Many of these plants travelled with us from one house to another and some we left flowering for the new occupants . No wonder,when my parents built their own house one of the pre-condition was existence of a lawn and place to grow vegetables. They did not mind settling down slightly far away from the city as this requirement was non negotiable. It was difficult not to learn something about gardens and plants in a family like mine. Though the most talented of us sisters is my elder sis, I too realized off late that I cannot live without some plants and flowers to look after . It was however, difficult for me to find a niche area to specialize in the family. Father was all for flowers and specially roses , mom experimented with what she called useful plants – tulsi, chillies, mint leaves, coriander, tomatoes and the like . My sis loved the decorative greens - crotons and ferns, African grass and money plants .Now thanks to her efforts our Lucknow house looks like all green - with creepers and climbers covering the front .
For some reason I went for the scents . With the help of our gardeners I carefully planted scents like harsingar(shefali), ratrani, kamini, malti, juhi, chameli and my most favorite bela . Those who are familiar with these can imagine how fragrant the house would be when all of these are on bloom(usually around rainy season). In the early winters and again in summers , collecting the delicate and fragrant flowers below the tree was my favorite morning activity
Anyways , I was struggling with my gardening genes for past few weeks. I shifted to a new house last January and left my ground floor house with garden full of winter blooms for the next occupant. Now this new house on the first floor , has limitations for gardening . Still, I managed to gather about 40 potted plants .

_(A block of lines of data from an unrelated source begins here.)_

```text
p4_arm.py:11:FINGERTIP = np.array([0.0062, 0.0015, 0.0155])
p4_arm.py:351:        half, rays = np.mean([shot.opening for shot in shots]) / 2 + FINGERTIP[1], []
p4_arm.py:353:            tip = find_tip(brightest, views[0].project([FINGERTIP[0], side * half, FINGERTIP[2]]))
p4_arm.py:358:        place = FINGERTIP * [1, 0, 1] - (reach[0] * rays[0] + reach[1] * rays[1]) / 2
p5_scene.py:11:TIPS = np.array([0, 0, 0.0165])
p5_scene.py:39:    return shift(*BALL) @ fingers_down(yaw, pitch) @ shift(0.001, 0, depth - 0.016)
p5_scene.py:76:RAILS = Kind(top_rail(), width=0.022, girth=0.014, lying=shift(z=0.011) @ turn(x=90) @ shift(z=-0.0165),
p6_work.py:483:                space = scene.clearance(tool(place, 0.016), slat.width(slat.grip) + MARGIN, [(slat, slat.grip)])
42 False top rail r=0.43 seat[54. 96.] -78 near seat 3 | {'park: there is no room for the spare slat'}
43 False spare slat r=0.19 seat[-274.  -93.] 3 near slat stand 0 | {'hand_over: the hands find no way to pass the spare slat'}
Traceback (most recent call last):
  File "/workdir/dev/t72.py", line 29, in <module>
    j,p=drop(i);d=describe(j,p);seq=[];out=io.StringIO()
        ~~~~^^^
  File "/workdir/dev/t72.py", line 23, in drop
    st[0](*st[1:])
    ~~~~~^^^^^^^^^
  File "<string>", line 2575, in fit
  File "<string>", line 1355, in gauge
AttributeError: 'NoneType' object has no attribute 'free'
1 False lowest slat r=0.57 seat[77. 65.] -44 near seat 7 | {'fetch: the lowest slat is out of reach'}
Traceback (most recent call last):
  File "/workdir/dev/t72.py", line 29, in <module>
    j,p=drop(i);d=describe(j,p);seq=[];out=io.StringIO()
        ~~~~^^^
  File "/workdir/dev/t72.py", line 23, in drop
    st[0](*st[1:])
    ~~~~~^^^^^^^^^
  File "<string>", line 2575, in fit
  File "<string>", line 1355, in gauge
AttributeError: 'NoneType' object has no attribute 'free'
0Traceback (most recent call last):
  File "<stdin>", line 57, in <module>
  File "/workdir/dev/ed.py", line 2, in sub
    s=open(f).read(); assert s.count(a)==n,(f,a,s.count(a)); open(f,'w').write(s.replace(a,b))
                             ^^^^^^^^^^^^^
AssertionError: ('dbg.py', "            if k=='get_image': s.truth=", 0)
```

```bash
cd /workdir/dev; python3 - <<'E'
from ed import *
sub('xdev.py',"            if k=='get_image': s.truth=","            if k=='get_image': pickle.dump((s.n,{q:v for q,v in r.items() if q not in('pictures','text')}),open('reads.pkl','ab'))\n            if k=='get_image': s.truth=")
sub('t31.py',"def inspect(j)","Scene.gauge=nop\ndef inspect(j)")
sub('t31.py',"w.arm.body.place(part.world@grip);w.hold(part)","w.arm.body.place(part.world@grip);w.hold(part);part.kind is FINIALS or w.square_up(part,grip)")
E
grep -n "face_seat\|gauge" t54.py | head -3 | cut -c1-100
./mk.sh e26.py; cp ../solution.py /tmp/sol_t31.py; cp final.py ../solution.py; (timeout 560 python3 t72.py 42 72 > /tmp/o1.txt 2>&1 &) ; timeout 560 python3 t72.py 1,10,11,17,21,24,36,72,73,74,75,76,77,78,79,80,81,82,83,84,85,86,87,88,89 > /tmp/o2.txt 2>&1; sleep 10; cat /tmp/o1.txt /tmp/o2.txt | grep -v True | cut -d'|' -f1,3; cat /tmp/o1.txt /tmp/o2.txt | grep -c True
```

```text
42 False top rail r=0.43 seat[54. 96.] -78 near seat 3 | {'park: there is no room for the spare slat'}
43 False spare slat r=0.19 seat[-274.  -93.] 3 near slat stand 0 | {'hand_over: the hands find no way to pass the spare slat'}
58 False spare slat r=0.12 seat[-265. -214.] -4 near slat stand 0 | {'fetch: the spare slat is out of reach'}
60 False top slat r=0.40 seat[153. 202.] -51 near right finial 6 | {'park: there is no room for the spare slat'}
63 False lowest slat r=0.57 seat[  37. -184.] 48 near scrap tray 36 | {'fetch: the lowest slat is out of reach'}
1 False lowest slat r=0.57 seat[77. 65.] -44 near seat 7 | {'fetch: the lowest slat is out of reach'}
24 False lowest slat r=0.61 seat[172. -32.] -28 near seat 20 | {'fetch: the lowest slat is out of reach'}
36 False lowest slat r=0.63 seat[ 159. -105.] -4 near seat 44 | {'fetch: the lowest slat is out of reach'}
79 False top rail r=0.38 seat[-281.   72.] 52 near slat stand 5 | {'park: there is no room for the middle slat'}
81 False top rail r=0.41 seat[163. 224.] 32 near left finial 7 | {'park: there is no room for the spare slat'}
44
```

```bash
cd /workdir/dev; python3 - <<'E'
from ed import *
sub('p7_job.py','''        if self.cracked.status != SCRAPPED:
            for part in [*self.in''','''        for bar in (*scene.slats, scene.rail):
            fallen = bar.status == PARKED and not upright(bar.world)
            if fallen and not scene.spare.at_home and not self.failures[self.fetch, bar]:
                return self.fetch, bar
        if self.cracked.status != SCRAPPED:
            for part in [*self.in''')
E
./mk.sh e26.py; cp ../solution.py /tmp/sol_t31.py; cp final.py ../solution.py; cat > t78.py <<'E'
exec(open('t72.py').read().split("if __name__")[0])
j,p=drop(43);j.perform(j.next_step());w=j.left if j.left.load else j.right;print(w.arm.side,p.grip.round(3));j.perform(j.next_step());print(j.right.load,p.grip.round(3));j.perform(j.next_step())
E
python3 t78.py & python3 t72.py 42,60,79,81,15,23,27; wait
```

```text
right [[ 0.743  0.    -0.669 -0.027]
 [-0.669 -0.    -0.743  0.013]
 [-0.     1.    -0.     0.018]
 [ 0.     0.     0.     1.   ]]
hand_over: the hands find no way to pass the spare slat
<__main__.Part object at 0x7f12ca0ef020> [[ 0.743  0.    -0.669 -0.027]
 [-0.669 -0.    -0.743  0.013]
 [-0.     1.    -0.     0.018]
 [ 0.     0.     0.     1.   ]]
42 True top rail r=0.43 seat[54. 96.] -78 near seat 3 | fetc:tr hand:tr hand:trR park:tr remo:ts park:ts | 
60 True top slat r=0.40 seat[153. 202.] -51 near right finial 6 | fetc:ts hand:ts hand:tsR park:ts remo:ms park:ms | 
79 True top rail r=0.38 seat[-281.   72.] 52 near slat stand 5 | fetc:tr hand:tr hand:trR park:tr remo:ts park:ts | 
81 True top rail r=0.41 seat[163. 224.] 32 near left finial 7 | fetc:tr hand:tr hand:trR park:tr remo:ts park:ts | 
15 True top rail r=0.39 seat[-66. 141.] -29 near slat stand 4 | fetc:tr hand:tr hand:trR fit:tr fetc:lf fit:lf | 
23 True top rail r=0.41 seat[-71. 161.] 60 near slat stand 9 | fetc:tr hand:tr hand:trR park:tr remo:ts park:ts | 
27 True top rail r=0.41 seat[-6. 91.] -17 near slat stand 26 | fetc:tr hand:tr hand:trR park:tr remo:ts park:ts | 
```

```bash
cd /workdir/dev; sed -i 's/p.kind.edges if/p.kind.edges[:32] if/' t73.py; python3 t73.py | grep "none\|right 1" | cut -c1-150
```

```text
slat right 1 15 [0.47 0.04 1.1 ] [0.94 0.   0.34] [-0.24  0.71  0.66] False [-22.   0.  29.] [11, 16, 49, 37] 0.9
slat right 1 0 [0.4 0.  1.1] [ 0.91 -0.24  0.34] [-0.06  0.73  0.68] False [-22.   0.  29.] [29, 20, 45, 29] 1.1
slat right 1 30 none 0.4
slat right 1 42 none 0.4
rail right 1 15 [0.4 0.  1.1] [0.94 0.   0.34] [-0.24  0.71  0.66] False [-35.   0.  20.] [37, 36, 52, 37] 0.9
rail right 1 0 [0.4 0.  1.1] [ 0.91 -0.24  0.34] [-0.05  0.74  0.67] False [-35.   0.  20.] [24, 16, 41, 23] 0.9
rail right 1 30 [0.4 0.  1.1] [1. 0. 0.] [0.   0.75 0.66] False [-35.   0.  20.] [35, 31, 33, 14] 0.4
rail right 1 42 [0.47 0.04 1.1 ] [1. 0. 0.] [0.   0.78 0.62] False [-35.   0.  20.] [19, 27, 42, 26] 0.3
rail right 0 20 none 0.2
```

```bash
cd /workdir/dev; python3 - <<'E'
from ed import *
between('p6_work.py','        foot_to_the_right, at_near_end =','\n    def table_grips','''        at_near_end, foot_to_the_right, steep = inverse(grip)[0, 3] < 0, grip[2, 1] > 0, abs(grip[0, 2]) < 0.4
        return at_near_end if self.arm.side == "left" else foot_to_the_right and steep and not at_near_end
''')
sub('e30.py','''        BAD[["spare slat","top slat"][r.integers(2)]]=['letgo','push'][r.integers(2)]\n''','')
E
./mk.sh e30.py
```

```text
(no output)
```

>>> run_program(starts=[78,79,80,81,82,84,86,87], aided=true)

Pride of my last year's winter bloom. My biggest Dahlia in a pot
Now with the winter approaching, I almost ache for the familiar sights of pansies, dahlias, cinerarias, sweet peas and marigolds. I told myself to resist this urge this year . I mean I hardly get time these days to pick up my gardening trowel and Pruning shears to look after my plants. But the funny part about genes is- you can’t resist them for long. So here I was this afternoon , standing in a nursery missing my lunch , picking up plants and fertilizers for the winter flowers . Now that I am again ready with my gardening tools ,let’s see how my winter 2011 collection goes. After all, the best thing about gardening is the anticipation and hope it provides to a person.